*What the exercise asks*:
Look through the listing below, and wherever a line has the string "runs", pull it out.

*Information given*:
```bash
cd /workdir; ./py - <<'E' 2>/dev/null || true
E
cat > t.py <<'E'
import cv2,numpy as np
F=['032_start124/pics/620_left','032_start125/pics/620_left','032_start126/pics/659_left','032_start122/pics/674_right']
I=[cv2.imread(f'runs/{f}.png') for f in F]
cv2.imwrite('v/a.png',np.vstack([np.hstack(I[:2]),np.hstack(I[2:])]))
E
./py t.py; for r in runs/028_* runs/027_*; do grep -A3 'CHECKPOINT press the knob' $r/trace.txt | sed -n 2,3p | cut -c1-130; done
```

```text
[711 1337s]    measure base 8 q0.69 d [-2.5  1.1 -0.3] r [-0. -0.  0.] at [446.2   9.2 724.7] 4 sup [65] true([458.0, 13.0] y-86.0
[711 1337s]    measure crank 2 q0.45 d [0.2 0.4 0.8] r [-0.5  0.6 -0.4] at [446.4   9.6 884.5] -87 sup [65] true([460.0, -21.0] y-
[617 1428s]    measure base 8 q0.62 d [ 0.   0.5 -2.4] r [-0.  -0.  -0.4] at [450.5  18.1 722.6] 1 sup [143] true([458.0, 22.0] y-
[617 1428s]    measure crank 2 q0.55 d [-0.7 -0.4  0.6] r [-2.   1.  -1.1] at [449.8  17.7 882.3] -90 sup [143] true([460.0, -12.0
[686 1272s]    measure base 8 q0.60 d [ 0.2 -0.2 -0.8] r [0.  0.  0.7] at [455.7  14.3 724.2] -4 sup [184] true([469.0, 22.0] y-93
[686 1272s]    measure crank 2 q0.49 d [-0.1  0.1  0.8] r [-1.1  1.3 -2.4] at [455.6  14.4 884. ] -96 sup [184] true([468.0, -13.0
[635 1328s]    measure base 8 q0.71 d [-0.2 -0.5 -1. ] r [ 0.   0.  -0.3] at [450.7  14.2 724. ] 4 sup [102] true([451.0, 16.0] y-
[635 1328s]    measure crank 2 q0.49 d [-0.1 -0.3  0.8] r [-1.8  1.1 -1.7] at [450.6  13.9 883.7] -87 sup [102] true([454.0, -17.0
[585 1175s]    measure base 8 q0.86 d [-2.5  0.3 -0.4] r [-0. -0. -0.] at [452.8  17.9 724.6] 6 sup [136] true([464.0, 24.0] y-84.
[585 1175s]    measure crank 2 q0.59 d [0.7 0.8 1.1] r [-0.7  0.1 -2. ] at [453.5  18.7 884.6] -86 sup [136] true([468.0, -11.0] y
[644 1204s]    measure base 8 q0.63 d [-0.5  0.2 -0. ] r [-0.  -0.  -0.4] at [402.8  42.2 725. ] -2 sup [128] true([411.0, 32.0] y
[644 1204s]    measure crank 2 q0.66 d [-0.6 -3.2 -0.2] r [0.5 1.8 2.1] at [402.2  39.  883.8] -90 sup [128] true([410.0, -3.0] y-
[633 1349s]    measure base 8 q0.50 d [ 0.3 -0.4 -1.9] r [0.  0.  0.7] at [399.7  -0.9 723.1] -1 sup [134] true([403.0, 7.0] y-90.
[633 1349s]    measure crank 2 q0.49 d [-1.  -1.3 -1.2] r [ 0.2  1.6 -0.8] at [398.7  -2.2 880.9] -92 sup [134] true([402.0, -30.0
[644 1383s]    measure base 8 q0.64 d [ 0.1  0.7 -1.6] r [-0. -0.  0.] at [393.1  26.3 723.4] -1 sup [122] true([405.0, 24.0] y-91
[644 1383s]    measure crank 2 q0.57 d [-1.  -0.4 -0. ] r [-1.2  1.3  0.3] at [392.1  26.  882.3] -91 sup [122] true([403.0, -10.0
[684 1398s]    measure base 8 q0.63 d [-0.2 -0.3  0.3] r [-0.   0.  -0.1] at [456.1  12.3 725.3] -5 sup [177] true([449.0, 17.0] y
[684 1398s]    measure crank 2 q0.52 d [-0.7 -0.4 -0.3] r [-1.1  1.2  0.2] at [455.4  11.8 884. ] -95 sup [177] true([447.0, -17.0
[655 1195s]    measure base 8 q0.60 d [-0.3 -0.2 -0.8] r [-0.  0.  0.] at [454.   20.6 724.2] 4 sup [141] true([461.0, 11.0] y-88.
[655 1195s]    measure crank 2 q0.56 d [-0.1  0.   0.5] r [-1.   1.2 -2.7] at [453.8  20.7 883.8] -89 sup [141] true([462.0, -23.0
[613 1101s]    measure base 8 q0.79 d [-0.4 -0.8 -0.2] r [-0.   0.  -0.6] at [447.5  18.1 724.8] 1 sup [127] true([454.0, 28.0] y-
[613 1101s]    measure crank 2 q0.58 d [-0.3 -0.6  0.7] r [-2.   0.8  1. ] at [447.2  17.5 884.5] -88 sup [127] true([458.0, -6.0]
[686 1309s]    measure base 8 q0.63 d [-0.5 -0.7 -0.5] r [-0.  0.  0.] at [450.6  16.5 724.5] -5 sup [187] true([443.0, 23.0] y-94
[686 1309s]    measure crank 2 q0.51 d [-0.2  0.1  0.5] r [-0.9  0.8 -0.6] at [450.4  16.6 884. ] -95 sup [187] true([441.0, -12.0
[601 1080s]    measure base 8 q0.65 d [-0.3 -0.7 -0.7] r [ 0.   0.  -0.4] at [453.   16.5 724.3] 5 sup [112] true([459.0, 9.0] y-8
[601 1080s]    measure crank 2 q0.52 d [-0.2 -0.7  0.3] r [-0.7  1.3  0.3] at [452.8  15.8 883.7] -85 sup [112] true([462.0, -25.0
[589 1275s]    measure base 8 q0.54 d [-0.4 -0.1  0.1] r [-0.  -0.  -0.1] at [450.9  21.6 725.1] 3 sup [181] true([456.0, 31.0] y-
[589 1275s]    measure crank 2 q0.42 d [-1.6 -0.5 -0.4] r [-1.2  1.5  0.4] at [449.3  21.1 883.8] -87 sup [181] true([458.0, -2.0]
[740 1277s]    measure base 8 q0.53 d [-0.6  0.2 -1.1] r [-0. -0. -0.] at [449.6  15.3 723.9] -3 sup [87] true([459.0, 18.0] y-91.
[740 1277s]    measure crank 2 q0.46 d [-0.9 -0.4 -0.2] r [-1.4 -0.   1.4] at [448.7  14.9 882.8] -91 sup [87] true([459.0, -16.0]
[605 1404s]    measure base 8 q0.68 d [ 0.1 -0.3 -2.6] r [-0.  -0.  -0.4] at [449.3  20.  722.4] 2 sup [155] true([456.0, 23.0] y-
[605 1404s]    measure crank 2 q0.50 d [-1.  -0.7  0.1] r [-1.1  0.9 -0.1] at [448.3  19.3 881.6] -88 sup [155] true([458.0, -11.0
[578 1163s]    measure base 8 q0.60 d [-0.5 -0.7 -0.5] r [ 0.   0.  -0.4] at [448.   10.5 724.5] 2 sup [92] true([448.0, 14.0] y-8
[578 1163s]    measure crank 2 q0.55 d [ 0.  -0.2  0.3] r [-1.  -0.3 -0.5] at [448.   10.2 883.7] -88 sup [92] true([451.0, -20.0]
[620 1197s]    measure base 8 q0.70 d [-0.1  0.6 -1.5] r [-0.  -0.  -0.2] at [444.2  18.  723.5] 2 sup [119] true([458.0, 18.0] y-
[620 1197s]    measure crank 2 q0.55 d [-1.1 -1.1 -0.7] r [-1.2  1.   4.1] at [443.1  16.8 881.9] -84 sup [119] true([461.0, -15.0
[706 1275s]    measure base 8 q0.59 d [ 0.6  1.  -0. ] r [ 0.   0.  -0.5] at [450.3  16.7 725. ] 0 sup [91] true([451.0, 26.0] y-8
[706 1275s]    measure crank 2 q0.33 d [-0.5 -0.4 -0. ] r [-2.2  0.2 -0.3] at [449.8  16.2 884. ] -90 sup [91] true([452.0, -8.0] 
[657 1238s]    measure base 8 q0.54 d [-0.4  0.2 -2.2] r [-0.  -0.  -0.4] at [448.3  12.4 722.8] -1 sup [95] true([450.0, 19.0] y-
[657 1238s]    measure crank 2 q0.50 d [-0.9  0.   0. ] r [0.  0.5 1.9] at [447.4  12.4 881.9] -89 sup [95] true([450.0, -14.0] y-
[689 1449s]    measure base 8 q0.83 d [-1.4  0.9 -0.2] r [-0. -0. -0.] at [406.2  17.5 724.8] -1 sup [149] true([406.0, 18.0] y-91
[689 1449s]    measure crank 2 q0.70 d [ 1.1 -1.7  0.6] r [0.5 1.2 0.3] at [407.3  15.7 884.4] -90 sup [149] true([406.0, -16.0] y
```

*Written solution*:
I=[cv2.imread(f'runs/{f}.png') for f in F]
./py t.py; for r in runs/028_* runs/027_*; do grep -A3 'CHECKPOINT press the knob' $r/trace.txt | sed -n 2,3p | cut -c1-130; done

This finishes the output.